Jason Wei formalized an interesting intuition as the asymmetry of verification: things that are easy to verify will be optimized more quickly. If optimization itself becomes automated, maybe we are heading toward a reality where everything that can be verified will get optimized.

So what’s left? The things that are hard to formalize. The things that matter precisely because they resist clean measurement.

LLMs are far from perfect, and there are still many “easy” evals they can get better at, and optimization is far from fully automated. But if we extrapolate from what autoresearch shows, the enduring hard problem becomes choosing what to optimize, how to measure it, and why.

The perpetual temptation is to replace what matters but is hard to formalize with what is easy to measure but only partially captures it. Sometimes that substitution is necessary to unblock progress, but it’s also the root of every y-axis failure in this essay.

Maybe Imprecision is the Point

When I think about the societal impacts of AI that we might try to align toward, I think about the “ultimate” proverbs put forth by leaders and cultural wisdom:

• “First, do no harm” — Hippocrates
• “Do unto others as you would have them do unto you” — The Golden Rule
• “Know thyself” — Temple of Apollo at Delphi
• “Desire is the root of suffering” — Buddhism
• “Reduce suffering and increase flourishing” — Effective Altruism
• “Don’t be evil” — Google

All of these share a striking property: they are directional. None of them are precise enough to hand to an optimizer.
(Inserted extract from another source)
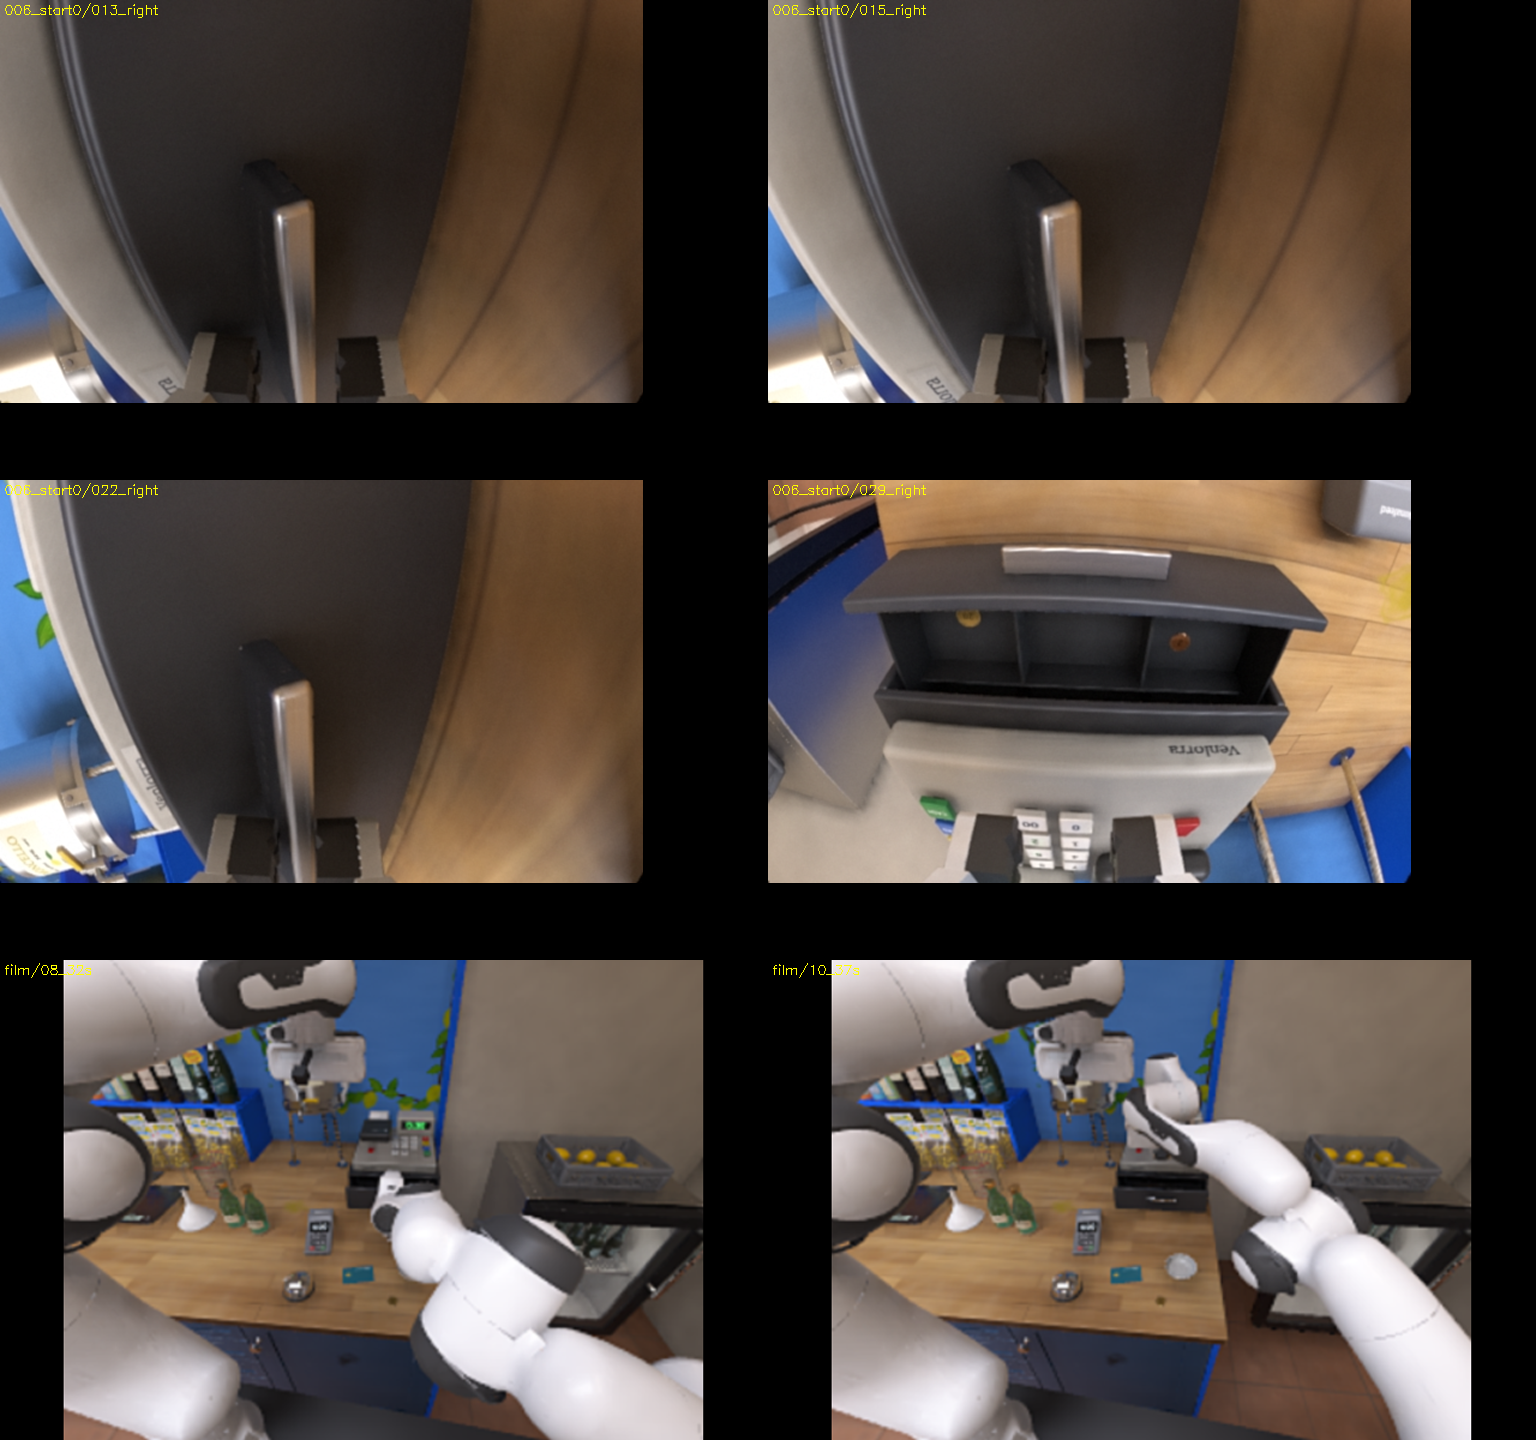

And maybe that’s not a failure of specification. Maybe the imprecision is doing important work — keeping the target loose enough that it can’t be Goodhart’ed the way test scores and watch time were.

An Economic Y-Axis

One y-axis that keeps coming up in AI discourse is economic value — the target of benchmarks like GDPval, or companies like Cursor measuring how much an agent SWE could get paid if deployed to a real engineering team. This makes sense from a business perspective. AI labs need to justify their valuations and their funding. Economic impact is legible, measurable, and investors understand it.

But measuring economic impact is informative in the same way that measuring test scores or watch time was informative — right up until it becomes the metric. When economic output becomes the optimization target, the reward hacking that emerges will be shaped by that choice, and the consequences will be economic in nature, too.

Conclusion

In the weeks following autoresearch’s launch, the community has been trying to apply it to everything with a similarly clean y-axis, and while there have been many successes, the story is the same — it works.

What happens when we try to bring powerful optimization machinery to domains where the y-axis is contested, incomplete, or morally loaded?

Building a better optimizer isn’t easy, but it’s getting easier. What’s hard — and what may be the defining challenge ahead — is choosing a y-axis that deserves one, anticipating what it incentivizes, and knowing when to change it.